What’s in My Glass? Furmint

Ok, so this kookie Hungarian Grape has actually been in my glass a few times in recent months, but life being what it is (and Google continuously changing searches for “Furmint” to “Ferment”) it’s taken several bottles for me to figure out this enigmatic little fellow.

That’s right, Furmint is the name of this golden-skinned grape and it’s mainly known for intensely sweet Tokai dessert wines. These honeyed and nutty beauties have been Hungary’s claim to fame for millennia (literally).

Now, however, the variety is used to make delicious (and affordable) dry white wines which range from round, soft, and buttery in the mouth to light and fresh (think fresh white bread with a dab of peach or pear marmalade).

My latest Furmint adventure was with Château Pajzos, Tokaji Furmint 2011. This light wine had great pear and apricot aromas, and just a hint of butter–like a healthy fruit dessert with enough zippy acidity to leave you feeling slender even after a whole bottle.  This one would work well with light fish dishes, simple grilled chicken, or with a fresh springtime pasta (like this one from the Food Network.)


Furmint Uncorked:


Laura Loves: Intensely sweet Tokai dessert wines–think Baklava with alcohol.

The word “puttonyos” which describes how concentrated sweet tokai wines are, with more “puttonyos” equating to sweeter, and rarer wines.

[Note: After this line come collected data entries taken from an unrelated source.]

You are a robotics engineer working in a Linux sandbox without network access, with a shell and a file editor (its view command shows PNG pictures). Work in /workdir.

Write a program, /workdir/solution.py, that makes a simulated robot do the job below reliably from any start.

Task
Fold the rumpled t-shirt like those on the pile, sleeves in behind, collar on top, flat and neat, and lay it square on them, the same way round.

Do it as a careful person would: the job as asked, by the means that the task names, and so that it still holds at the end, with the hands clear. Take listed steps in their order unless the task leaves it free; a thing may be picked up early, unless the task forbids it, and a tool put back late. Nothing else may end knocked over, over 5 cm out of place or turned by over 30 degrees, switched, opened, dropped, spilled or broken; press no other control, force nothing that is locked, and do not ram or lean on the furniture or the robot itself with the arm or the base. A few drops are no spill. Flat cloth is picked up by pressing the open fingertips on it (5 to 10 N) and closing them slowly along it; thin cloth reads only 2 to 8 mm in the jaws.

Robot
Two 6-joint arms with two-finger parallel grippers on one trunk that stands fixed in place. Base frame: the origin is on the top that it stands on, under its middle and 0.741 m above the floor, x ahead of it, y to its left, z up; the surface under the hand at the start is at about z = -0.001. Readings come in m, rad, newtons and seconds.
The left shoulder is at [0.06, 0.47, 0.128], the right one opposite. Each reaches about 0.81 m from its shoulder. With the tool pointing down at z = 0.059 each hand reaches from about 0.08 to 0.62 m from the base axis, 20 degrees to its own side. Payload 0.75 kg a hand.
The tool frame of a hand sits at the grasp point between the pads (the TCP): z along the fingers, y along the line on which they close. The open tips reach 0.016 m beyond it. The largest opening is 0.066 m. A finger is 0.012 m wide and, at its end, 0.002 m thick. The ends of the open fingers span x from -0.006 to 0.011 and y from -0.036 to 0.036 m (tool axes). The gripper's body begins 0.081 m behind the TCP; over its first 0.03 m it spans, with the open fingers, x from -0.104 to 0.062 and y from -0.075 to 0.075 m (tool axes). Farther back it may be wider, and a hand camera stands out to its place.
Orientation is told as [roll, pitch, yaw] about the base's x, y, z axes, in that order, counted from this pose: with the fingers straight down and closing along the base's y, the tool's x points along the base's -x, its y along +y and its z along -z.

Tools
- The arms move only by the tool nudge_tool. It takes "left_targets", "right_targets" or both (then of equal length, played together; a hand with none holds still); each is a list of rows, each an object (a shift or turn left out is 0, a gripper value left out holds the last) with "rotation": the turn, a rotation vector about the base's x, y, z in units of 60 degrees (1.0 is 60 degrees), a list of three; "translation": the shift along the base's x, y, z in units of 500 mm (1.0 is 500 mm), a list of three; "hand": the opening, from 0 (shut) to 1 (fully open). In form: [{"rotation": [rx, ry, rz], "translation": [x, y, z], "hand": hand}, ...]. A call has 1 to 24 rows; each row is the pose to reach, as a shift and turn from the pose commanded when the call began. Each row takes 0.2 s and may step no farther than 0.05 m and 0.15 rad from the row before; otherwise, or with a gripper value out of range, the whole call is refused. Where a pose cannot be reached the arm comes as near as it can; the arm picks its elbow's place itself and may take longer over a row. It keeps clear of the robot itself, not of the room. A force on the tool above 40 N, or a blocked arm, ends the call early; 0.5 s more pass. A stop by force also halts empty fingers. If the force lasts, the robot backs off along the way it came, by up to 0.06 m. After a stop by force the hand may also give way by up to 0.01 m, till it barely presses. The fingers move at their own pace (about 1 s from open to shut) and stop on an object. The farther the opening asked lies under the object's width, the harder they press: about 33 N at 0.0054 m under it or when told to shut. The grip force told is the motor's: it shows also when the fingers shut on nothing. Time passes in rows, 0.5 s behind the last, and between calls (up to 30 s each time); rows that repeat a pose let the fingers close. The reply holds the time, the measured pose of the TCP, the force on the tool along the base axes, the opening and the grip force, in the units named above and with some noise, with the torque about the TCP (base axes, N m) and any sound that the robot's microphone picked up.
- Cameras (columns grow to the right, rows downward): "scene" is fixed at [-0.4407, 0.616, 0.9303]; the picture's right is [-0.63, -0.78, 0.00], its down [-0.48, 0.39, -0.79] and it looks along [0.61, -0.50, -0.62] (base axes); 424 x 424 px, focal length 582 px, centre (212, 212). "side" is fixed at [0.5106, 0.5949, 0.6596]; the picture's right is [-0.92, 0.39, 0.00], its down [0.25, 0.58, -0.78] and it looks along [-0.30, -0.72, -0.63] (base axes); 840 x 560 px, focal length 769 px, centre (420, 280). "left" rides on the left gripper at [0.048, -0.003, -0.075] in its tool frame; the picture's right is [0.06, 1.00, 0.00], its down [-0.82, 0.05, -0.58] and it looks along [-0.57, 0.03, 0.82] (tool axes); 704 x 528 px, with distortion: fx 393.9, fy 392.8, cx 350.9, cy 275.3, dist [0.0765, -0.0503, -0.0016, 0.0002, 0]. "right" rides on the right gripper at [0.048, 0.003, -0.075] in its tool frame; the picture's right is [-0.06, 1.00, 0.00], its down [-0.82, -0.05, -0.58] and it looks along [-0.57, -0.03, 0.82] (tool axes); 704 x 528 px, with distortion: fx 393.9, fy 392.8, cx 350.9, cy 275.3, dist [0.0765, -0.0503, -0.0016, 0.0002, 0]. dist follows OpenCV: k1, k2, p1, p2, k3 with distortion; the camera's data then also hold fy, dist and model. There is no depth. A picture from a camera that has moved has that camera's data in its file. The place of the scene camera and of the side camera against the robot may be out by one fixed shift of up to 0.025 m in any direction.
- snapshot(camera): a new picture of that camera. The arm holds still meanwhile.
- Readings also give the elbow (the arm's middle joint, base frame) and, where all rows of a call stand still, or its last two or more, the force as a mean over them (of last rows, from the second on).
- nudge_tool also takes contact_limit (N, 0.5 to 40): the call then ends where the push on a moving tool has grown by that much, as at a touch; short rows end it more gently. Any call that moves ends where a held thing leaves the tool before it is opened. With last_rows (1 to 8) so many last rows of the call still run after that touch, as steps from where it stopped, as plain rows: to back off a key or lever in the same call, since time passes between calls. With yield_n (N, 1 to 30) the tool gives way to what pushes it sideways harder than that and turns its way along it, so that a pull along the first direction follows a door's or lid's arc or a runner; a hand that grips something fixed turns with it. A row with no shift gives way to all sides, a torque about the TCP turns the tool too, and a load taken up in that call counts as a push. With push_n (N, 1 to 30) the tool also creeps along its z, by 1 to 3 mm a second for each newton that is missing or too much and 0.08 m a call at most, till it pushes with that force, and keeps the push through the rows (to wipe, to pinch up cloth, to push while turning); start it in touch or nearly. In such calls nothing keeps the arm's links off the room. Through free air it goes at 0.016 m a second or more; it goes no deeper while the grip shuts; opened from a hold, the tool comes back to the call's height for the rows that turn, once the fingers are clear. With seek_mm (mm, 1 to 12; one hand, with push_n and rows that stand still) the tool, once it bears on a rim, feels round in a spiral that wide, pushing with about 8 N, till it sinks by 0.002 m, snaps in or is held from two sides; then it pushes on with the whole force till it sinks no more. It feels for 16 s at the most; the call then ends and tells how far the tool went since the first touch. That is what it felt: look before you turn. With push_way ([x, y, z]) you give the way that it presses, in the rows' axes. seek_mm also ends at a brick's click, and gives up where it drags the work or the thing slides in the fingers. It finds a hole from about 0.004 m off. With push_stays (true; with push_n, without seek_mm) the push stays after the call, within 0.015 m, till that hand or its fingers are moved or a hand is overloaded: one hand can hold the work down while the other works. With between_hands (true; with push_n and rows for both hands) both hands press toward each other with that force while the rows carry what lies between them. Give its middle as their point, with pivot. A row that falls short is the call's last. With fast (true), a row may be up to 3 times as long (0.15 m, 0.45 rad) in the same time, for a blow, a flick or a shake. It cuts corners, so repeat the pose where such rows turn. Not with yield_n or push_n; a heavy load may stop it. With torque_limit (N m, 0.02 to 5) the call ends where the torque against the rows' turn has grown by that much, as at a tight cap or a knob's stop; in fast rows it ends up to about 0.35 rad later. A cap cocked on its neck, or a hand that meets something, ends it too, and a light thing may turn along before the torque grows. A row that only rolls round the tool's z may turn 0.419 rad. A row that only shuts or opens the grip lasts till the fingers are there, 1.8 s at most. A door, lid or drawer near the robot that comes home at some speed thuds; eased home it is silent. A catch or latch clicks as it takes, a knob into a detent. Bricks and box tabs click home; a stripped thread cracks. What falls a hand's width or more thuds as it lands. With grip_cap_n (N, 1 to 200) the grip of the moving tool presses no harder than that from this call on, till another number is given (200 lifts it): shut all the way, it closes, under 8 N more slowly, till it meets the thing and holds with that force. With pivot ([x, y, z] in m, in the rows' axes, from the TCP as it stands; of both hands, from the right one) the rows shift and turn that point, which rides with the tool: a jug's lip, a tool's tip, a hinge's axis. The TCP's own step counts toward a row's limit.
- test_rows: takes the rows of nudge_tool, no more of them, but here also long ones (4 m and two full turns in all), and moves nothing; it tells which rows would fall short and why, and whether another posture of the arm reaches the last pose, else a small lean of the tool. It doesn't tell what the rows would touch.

Seeing Furmint on NYC menus at The Dutch &Terroir.

This article from Food & Wine on Hungarian wines.

Fun Facts: Common synonyms for Furmint include Sipon, Mosler, Posip, Zilavka, Moslavac Bijeli and Zapfner with dozens more derivations of those spellings.

Furmint has been cultivated in Hungary since at least the 13th century when the king ordered that it be replanted following the Mongolian invasion.